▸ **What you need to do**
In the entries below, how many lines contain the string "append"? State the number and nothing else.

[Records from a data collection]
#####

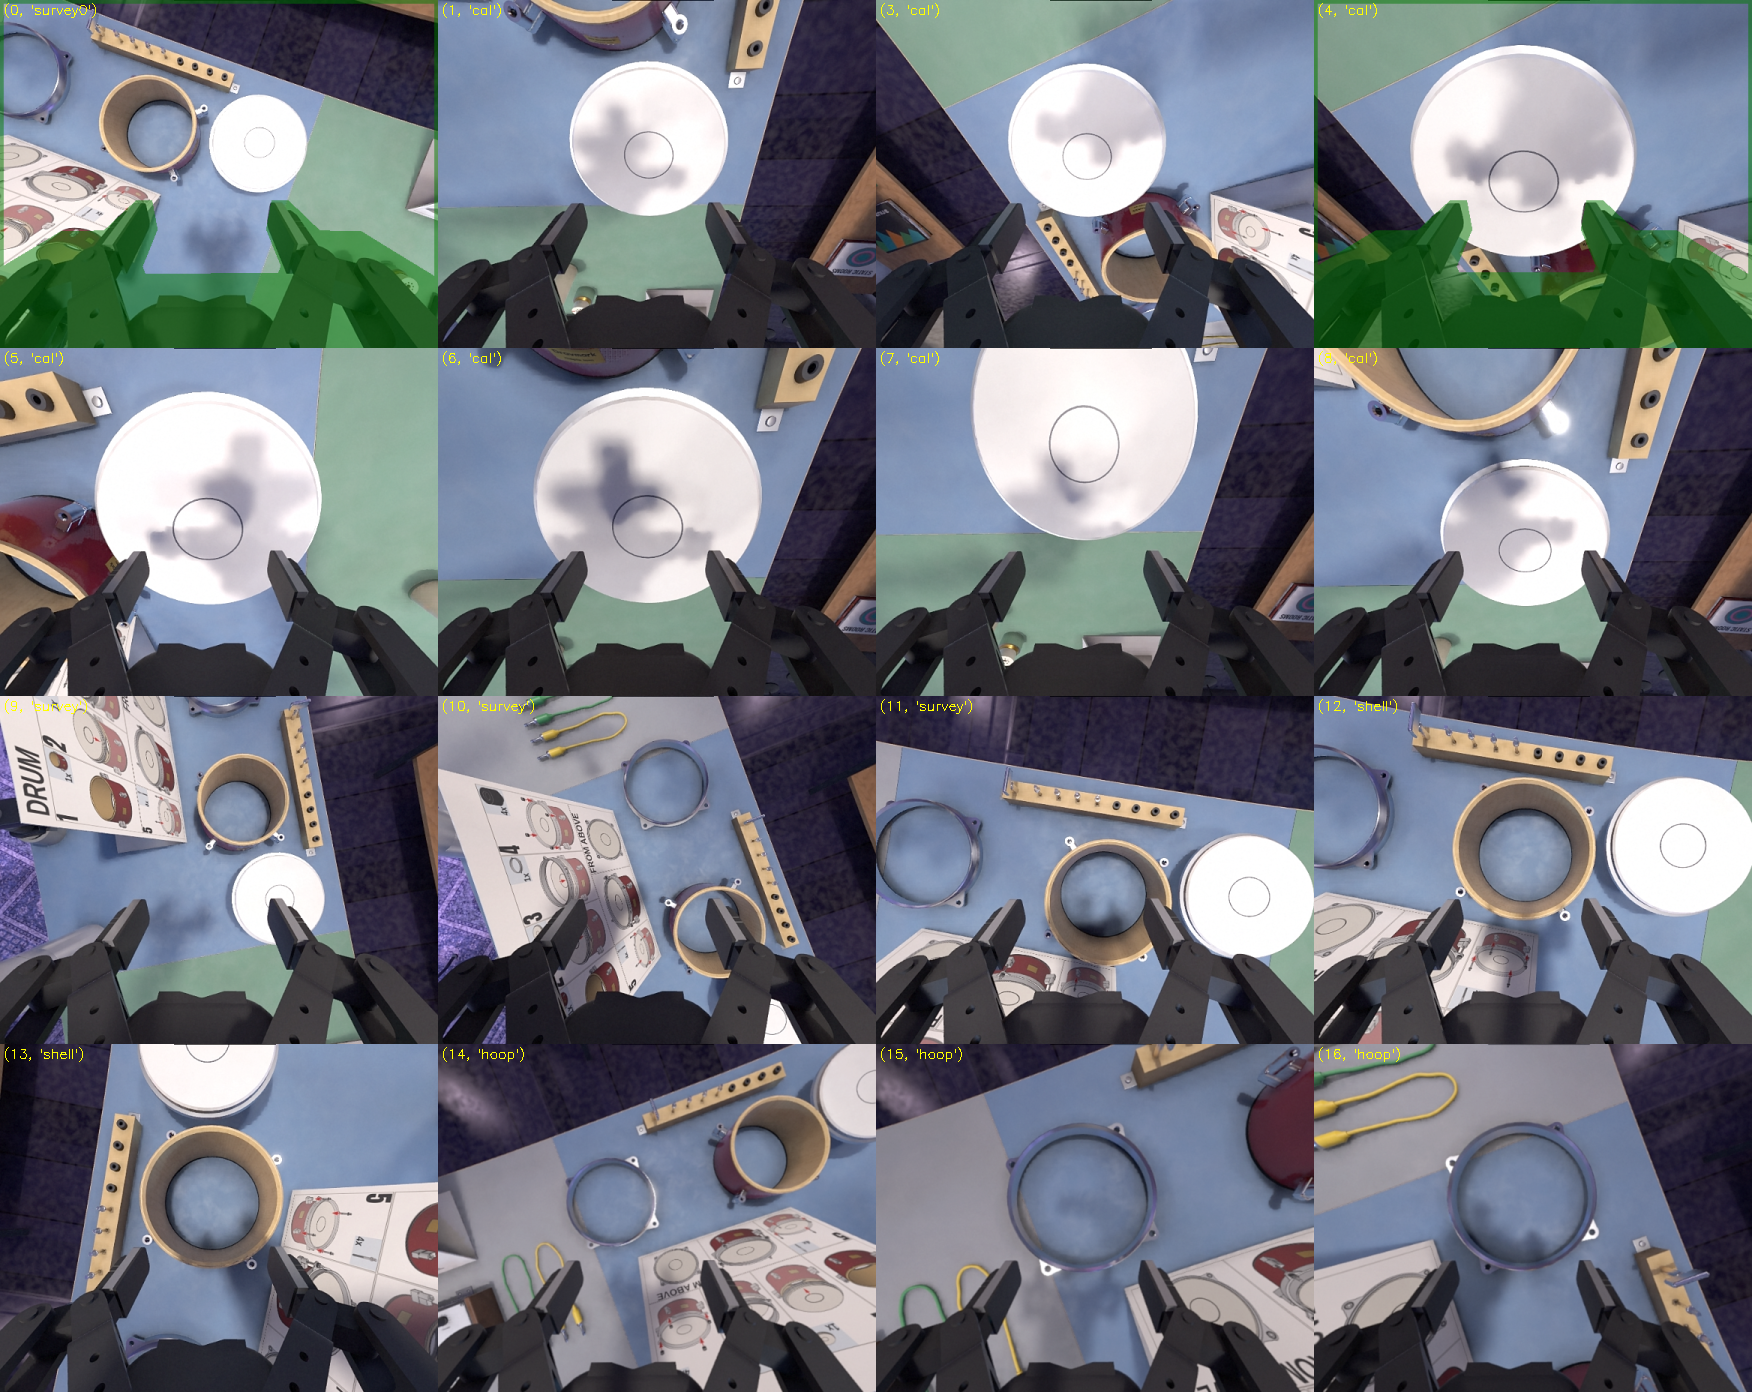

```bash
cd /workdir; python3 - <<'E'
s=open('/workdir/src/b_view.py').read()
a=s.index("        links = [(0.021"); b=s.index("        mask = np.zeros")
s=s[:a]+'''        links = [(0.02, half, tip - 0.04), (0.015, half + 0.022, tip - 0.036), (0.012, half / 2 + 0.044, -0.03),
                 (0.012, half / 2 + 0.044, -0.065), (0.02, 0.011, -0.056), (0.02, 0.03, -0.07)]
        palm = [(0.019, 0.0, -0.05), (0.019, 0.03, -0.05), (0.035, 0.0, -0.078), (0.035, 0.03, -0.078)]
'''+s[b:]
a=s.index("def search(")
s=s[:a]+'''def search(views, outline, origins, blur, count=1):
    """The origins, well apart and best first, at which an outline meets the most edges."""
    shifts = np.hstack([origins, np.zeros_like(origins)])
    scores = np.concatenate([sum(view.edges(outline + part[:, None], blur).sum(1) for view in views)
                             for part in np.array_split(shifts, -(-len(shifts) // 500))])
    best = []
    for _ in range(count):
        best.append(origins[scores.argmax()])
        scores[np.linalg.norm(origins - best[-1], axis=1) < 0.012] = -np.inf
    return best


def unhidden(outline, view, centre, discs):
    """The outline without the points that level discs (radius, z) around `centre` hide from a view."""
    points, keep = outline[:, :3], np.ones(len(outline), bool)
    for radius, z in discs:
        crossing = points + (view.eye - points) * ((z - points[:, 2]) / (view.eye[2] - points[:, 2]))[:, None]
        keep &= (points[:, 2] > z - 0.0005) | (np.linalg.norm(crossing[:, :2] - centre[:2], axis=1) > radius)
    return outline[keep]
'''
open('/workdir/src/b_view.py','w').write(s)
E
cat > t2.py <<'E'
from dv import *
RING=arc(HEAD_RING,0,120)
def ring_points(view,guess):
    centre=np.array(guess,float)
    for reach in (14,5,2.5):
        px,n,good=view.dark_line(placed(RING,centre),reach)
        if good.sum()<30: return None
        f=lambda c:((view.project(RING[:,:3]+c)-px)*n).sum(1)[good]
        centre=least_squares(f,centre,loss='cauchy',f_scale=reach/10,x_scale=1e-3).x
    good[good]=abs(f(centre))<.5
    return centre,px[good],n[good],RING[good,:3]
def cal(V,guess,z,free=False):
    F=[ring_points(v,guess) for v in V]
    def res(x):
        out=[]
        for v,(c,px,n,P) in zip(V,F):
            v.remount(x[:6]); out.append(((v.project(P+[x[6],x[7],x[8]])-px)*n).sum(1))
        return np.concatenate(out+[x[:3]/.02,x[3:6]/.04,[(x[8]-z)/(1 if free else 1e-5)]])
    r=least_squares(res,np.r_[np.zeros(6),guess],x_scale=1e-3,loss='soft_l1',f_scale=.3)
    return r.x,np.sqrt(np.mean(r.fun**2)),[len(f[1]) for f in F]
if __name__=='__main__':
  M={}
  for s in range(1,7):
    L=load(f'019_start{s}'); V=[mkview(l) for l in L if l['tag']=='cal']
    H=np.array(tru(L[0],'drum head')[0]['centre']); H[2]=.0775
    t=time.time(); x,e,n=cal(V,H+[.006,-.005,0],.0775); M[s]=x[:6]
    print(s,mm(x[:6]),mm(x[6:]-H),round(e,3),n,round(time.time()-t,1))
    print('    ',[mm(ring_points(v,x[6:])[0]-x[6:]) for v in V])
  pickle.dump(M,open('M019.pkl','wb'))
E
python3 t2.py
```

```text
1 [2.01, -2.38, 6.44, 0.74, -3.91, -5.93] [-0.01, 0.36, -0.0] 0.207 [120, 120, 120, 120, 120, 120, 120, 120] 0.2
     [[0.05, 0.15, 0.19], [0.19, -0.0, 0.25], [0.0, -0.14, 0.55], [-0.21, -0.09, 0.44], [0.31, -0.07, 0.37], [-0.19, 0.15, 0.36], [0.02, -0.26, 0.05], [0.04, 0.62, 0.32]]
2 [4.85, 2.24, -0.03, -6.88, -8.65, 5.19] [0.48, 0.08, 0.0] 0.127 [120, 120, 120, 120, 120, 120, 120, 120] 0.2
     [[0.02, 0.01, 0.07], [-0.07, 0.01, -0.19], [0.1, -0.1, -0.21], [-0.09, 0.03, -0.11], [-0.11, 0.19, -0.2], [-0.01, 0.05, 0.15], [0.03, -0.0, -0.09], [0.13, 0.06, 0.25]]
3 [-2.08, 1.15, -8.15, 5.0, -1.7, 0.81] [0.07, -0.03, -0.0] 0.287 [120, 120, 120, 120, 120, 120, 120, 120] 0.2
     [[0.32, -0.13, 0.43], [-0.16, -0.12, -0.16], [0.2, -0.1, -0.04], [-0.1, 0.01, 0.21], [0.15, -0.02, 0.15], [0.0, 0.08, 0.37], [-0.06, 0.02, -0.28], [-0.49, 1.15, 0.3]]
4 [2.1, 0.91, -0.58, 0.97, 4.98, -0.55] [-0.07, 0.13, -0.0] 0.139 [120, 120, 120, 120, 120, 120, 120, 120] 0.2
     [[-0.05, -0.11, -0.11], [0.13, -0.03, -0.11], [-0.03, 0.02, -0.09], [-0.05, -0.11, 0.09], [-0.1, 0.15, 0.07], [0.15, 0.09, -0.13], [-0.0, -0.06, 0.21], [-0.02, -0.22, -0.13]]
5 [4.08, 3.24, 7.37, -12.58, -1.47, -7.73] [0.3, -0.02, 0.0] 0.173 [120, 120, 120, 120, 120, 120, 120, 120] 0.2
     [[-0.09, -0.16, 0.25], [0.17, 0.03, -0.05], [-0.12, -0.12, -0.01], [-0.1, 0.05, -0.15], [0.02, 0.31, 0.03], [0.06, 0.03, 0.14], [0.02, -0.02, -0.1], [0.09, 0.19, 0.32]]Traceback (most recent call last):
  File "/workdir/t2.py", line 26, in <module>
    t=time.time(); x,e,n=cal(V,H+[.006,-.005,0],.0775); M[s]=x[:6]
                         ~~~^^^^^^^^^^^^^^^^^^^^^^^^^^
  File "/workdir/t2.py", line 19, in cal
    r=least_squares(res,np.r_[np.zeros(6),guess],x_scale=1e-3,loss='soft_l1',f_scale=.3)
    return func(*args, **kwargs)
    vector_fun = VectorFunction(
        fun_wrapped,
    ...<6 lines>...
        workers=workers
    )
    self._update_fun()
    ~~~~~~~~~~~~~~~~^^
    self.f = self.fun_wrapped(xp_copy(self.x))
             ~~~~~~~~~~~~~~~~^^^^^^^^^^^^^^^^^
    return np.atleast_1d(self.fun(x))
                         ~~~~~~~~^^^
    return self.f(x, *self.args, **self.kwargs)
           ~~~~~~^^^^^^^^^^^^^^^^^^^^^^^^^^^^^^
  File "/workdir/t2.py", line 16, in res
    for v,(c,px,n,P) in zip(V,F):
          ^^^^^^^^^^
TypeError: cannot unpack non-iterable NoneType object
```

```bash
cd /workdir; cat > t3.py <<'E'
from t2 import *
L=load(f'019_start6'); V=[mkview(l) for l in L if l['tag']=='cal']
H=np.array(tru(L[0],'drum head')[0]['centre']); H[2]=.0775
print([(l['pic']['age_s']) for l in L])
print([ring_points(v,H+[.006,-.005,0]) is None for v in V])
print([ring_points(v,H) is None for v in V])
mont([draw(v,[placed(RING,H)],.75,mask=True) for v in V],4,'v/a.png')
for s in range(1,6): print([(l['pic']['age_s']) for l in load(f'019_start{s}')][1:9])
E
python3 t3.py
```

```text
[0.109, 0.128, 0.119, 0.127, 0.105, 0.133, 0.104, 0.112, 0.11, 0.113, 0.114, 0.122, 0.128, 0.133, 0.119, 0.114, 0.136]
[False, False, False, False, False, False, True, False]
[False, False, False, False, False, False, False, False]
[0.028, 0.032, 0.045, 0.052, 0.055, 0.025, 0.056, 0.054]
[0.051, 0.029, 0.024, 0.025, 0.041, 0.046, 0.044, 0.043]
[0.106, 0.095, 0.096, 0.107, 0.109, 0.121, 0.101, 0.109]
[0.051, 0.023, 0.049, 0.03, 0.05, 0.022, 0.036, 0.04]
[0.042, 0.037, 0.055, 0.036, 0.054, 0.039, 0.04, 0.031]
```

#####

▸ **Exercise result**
2